Plotting Points on a Sphere

Question

I am trying to generate random, uniformly distributed points on a sphere. However, the code is creating points that seem to create a disk instead. I believe that the issue resides in the "phirand" definition. Is the math there not correct? I used the same code in Matlab and it worked in that.

Code:

import numpy as np
import pylab
from scipy.integrate import odeint
import matplotlib.pyplot as plt
#import random
import mpl_toolkits.mplot3d.axes3d as p3
import random as rand

particlecount = 10 ## of particles to generate energies for energy generation
binsize = 15 #Determines bin size for historgram of electron energies
RStart = 0.02
phi1 = 0
phi2 = 180
phi1rad = phi1*(np.pi/180)
phi2rad = phi2*(np.pi/180)

#Generate random positions for each particle between s1 and s2
ICPositions = np.array([])
for i in range(0,particlecount):
    #In Spherical: Generates random position with boundaries of: S1<r<S2
    thetarand = (2*np.pi)*rand.uniform(0,1) #Random # generation for component y between s1 and s2
    phirand = np.arcsin((np.sin(phi2rad) - np.sin(phi1rad))*rand.uniform(0,1) + np.sin(phi1rad))
    xrand = RStart*np.sin(phirand)*np.cos(thetarand)
    yrand = RStart*np.sin(phirand)*np.sin(thetarand)
    zrand = RStart*np.cos(phirand)
    randArray = np.array([xrand,yrand,zrand])
    randArray = np.array(randArray,dtype = float)
    if ICPositions.size == 0:
        ICPositions = np.array([randArray])
    else:
        ICPositions = np.append(ICPositions,[randArray],axis = 0)

print(ICPositions)

fig = plt.figure()
ax = fig.add_subplot(111,projection='3d')
ax.scatter(ICPositions[:,0],ICPositions[:,1],ICPositions[:,2],c='r',marker='o')
ax.set_xlabel('x axis')
ax.set_ylabel('y axis')
ax.set_zlabel('z axis')
plt.show()

Answer 1

I figured out the solution but do not understand why it works.

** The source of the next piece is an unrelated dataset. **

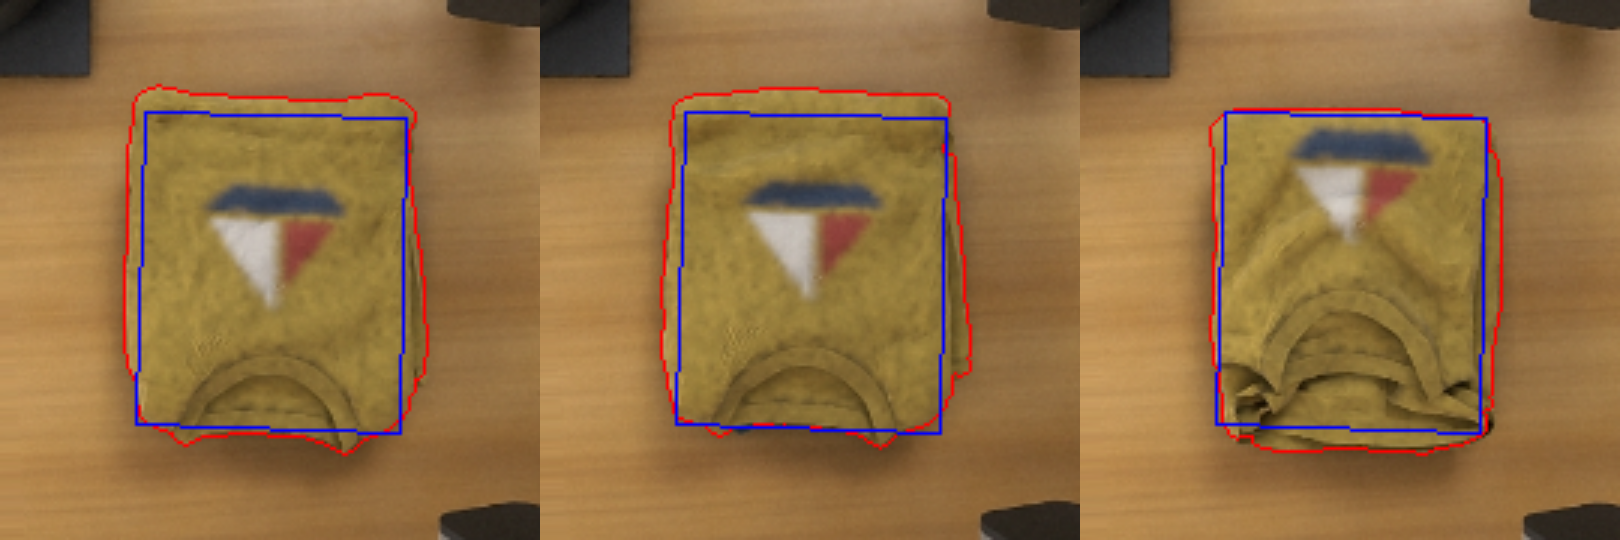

Mathematically there is nothing wrong with my conversion definitions for x, y and z (After I Googled it and looked in a textbook). However, I saw another post where someone defined these coordinates slightly differently (Replacing sines with cosines for all phi components) without explaining why. The following worked when I replaced this:

xrand = RStart*np.sin(phirand)*np.cos(thetarand)
yrand = RStart*np.sin(phirand)*np.sin(thetarand)
zrand = RStart*np.cos(phirand)

With this:

xrand = RStart*np.cos(phirand)*np.cos(thetarand)
yrand = RStart*np.cos(phirand)*np.sin(thetarand)
zrand = RStart*np.sin(phirand)

Again I have no idea why this works but @Jenny gave a hint on another post that was asking a different question about the same code. Using [-90,90] instead of [0,180] is probably why this change is needed but again I am not certain why as sin[0,90,180] --> [0,1,0] while cos[-90,0,90] --> [0,1,0] and both cover the same numerical ranges. If someone has a solid mathematical/coding reason for this please comment on my answer to explain further.